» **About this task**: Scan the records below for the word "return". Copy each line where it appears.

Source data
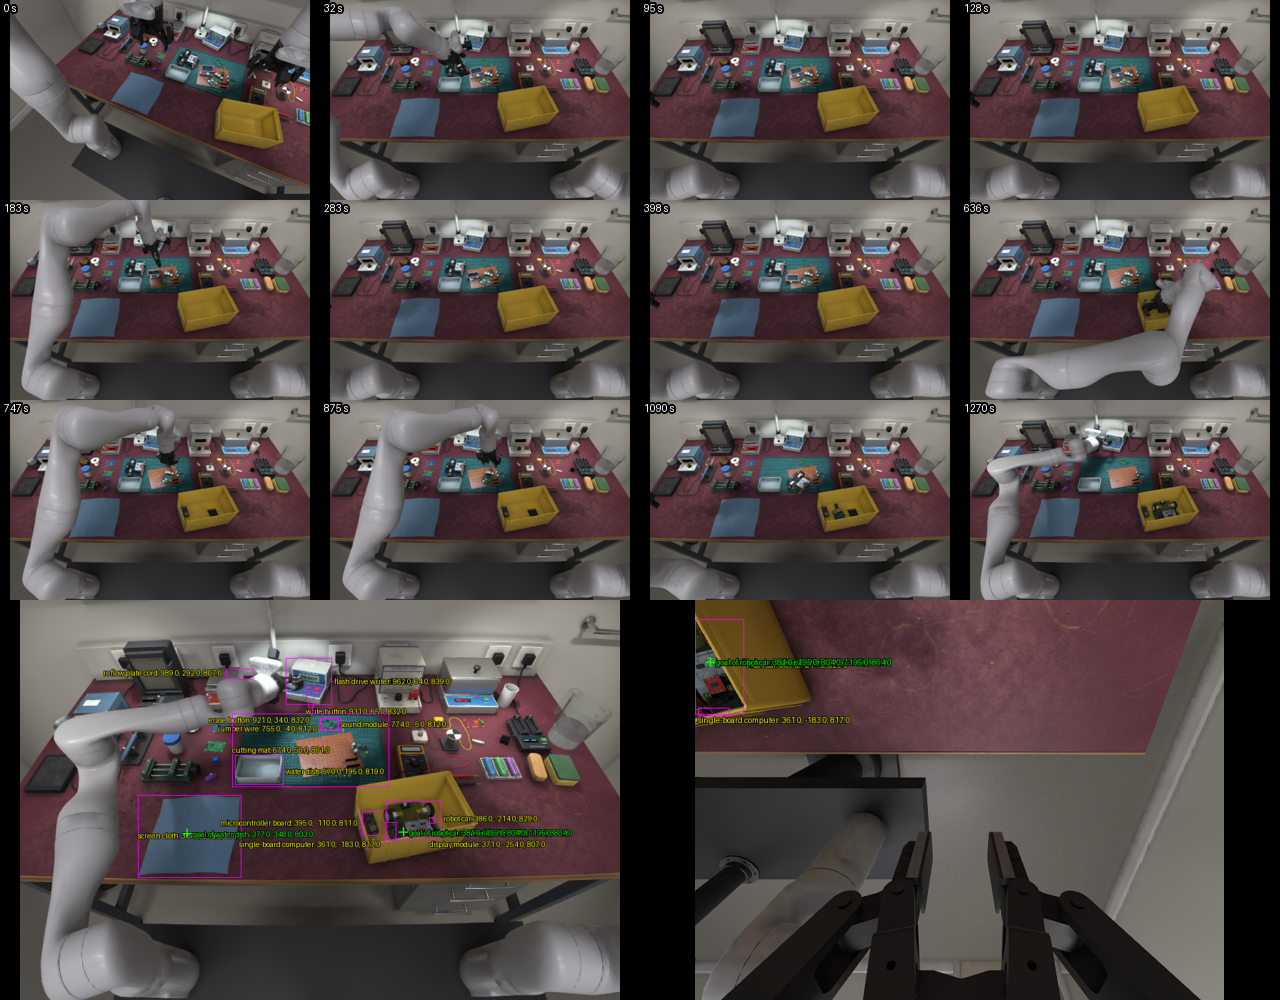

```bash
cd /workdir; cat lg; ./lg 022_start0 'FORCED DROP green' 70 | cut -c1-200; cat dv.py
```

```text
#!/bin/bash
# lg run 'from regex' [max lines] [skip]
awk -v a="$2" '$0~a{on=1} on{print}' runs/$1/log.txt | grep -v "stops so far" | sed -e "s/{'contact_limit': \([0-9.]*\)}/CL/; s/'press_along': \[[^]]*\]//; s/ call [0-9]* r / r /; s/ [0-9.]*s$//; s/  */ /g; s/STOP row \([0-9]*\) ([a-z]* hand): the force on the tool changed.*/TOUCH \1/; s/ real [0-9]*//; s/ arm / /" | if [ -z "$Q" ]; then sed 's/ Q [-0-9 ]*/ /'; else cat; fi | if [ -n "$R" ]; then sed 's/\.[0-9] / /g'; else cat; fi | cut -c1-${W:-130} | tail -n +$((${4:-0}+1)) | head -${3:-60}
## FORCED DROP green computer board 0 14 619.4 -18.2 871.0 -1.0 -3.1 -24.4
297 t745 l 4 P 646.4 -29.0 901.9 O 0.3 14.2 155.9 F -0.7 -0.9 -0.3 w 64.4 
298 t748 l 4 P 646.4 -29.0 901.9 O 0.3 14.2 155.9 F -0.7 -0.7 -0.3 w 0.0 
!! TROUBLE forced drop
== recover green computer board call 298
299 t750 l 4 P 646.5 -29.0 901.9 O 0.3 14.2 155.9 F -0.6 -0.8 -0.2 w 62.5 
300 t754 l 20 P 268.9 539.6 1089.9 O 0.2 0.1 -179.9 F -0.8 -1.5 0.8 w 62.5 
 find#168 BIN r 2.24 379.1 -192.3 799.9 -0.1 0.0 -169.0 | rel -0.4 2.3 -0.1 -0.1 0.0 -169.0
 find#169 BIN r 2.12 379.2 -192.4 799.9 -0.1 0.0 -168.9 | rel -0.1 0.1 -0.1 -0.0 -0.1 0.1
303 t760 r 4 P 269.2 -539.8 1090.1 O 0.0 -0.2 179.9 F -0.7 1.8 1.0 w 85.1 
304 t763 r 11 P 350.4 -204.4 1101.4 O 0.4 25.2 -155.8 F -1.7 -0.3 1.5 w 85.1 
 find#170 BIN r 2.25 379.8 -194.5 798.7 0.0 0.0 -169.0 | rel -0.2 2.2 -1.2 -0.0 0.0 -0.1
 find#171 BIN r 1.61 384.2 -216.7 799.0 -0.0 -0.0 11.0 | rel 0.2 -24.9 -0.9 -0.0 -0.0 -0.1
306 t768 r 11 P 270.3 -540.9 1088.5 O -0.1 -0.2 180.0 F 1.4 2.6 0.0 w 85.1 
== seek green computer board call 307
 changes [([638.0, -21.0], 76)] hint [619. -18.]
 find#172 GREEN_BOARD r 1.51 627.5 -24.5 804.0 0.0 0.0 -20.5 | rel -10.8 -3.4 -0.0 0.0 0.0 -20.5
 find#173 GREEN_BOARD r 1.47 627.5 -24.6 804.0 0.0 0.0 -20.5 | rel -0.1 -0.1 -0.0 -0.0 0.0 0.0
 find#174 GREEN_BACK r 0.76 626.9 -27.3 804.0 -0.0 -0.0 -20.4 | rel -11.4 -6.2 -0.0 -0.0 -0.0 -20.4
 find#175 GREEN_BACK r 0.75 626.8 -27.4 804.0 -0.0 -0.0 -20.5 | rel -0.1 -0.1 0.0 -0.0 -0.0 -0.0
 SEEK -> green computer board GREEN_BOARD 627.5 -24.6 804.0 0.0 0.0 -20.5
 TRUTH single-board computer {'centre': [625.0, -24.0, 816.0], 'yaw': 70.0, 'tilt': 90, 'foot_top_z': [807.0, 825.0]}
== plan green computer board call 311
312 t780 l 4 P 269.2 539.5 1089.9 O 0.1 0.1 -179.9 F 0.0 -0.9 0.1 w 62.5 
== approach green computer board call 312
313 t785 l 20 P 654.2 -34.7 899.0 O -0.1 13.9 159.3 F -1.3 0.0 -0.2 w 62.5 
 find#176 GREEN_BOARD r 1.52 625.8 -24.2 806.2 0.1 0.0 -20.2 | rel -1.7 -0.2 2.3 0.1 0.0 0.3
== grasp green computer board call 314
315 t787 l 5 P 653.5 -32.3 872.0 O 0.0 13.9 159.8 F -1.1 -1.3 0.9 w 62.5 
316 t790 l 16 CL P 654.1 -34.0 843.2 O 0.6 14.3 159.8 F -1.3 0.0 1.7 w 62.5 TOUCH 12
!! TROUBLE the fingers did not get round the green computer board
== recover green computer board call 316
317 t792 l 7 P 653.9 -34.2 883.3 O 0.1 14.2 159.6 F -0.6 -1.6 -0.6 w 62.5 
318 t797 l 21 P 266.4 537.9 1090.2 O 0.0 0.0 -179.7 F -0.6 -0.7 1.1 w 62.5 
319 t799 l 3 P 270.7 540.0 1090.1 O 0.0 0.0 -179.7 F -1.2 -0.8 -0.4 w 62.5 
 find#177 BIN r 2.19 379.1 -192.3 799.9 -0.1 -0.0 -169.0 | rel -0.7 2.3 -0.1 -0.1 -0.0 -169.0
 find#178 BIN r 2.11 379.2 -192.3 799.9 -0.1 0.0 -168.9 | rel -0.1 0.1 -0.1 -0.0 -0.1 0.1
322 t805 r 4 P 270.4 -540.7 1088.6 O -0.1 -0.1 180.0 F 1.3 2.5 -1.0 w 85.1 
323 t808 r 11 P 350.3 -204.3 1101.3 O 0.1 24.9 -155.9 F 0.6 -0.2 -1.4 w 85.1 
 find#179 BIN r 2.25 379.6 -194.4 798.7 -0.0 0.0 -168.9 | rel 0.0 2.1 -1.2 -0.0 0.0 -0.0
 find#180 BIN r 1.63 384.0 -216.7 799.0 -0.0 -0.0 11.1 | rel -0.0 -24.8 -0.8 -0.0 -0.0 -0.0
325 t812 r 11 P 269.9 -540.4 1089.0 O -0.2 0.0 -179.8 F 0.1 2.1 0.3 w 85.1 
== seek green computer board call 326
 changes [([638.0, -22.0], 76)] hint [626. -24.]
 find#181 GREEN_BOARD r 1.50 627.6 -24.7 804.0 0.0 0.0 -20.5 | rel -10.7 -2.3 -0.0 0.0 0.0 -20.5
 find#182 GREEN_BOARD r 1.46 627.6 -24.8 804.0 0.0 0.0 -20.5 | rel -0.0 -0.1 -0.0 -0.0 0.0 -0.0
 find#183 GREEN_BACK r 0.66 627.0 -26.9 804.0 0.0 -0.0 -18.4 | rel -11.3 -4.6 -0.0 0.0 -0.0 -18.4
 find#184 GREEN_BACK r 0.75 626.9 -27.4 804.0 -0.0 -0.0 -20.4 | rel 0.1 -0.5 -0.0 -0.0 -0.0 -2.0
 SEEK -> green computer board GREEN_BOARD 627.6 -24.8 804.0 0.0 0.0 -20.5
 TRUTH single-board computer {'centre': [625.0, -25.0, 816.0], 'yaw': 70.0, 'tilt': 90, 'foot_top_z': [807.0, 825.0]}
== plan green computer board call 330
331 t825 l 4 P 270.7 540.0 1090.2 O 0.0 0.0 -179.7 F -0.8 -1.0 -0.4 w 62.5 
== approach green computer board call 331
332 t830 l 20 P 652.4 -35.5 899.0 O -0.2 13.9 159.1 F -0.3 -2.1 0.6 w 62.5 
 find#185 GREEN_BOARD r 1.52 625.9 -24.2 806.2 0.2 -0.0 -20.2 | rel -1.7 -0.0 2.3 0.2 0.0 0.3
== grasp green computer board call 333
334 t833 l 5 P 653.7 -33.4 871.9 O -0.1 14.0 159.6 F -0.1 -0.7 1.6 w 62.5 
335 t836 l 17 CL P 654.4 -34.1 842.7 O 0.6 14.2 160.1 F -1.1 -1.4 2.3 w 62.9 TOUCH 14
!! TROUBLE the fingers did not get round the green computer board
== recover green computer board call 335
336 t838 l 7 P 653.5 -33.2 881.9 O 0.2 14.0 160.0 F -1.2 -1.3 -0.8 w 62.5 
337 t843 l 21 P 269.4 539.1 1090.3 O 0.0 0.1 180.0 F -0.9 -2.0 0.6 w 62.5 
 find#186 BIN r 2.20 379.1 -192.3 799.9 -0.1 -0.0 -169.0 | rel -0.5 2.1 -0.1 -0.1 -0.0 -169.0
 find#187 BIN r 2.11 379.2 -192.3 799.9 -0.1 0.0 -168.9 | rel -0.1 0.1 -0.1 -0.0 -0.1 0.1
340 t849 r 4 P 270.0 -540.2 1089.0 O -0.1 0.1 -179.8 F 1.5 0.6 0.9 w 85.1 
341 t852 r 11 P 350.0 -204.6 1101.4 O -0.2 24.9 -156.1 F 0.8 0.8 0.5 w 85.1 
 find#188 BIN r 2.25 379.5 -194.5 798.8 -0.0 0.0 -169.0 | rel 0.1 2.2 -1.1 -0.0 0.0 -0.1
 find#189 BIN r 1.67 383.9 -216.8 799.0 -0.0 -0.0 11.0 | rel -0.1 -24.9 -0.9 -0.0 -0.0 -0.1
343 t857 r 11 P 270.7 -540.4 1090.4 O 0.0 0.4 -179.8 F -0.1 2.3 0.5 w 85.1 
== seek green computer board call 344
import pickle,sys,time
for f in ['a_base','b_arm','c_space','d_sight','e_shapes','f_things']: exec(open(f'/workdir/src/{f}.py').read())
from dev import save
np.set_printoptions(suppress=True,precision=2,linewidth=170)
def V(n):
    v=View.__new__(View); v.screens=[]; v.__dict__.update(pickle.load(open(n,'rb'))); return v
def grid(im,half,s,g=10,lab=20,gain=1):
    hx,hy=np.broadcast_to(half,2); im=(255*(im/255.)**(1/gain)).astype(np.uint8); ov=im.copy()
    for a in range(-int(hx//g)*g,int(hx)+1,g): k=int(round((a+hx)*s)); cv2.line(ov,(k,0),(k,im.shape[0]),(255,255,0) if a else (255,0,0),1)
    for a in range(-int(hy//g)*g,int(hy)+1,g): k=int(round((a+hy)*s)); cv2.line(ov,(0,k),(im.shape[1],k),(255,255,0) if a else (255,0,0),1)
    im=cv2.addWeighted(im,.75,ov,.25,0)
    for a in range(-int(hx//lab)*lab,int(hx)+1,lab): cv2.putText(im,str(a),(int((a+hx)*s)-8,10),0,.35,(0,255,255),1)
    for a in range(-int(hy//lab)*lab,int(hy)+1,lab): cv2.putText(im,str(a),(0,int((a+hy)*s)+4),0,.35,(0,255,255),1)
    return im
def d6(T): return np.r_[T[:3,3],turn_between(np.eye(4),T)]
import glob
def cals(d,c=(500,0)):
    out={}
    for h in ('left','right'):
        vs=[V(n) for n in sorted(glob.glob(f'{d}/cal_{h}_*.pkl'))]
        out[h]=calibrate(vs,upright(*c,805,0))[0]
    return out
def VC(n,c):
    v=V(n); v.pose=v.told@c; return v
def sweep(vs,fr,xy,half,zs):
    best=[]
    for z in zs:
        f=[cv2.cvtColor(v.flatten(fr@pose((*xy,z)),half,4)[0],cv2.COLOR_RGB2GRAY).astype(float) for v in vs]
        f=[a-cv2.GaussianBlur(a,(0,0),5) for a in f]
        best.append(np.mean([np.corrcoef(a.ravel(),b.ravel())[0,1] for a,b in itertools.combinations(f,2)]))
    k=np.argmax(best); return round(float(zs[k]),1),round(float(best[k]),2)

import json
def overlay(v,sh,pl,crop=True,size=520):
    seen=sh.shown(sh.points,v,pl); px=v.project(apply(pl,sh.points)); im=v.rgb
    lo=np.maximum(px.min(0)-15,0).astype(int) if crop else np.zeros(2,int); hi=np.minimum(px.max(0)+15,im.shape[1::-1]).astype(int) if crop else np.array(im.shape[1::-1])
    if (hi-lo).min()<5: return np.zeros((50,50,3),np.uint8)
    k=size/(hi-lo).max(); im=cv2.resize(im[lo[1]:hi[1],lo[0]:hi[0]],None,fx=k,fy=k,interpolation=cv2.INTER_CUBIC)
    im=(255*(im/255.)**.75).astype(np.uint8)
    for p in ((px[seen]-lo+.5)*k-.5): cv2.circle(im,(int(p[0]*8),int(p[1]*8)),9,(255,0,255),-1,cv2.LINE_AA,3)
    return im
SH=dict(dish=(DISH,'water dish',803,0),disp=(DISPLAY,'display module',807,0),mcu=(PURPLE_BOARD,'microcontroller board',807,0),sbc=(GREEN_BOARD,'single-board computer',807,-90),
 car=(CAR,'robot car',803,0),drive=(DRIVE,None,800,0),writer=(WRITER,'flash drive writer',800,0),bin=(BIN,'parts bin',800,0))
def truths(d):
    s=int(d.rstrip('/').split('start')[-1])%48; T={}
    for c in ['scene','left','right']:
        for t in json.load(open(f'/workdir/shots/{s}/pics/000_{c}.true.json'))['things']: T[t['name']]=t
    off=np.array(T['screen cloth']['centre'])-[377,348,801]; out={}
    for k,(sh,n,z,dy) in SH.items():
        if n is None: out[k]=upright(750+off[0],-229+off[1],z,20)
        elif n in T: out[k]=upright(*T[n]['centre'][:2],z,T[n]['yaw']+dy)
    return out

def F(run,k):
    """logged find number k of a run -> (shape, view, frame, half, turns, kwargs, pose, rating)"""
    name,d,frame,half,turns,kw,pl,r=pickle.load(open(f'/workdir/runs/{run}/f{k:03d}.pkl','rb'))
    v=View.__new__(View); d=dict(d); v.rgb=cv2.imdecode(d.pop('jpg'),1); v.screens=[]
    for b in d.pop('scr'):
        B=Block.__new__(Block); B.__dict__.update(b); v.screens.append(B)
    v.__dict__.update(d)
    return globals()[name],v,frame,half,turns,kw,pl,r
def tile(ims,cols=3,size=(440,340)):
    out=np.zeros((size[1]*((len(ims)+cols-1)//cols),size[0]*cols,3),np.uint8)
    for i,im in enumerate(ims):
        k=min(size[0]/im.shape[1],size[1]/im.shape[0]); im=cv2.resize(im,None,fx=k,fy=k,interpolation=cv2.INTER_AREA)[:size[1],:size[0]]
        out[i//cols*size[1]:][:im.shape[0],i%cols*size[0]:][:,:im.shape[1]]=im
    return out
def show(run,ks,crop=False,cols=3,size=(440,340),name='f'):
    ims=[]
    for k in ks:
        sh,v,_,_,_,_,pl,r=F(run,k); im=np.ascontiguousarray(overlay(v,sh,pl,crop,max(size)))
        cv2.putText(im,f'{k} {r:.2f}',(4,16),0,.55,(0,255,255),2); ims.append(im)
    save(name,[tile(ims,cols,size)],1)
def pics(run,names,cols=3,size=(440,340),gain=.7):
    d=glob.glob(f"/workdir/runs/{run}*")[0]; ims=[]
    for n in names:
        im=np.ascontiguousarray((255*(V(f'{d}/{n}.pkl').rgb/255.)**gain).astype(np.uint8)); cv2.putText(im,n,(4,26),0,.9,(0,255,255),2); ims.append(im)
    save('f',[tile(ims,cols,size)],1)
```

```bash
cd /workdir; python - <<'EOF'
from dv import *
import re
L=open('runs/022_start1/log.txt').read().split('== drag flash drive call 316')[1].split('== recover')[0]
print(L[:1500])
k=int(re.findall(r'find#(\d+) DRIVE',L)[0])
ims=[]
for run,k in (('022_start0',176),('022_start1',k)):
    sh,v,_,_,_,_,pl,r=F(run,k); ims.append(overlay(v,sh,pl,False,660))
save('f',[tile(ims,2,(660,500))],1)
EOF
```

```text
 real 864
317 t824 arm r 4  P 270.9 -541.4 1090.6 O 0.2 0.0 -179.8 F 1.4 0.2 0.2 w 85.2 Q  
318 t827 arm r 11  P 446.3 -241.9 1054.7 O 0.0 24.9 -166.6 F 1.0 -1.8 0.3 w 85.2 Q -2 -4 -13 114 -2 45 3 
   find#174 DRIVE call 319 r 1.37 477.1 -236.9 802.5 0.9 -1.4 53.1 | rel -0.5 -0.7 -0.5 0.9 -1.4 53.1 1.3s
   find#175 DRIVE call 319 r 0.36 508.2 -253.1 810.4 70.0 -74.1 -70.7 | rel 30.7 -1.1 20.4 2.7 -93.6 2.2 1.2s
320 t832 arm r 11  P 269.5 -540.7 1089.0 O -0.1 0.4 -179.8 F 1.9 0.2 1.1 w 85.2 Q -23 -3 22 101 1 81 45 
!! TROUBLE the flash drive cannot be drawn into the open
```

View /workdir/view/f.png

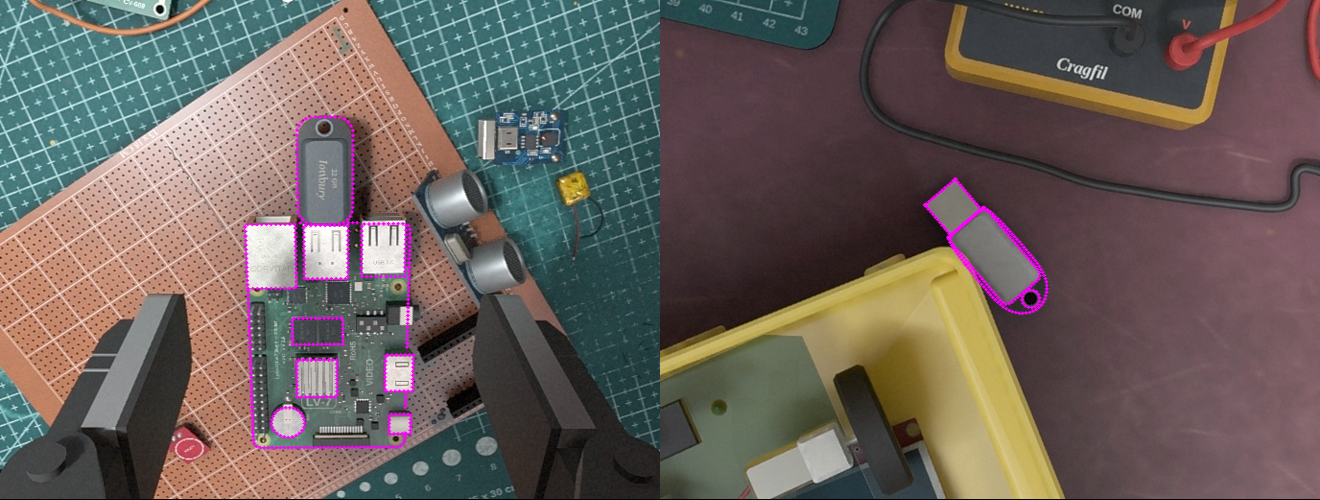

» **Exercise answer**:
    v=View.__new__(View); v.screens=[]; v.__dict__.update(pickle.load(open(n,'rb'))); return v
    return im
def d6(T): return np.r_[T[:3,3],turn_between(np.eye(4),T)]
    return out
    v=V(n); v.pose=v.told@c; return v
    k=np.argmax(best); return round(float(zs[k]),1),round(float(best[k]),2)
    if (hi-lo).min()<5: return np.zeros((50,50,3),np.uint8)
    return im
    return out
    return globals()[name],v,frame,half,turns,kw,pl,r
    return out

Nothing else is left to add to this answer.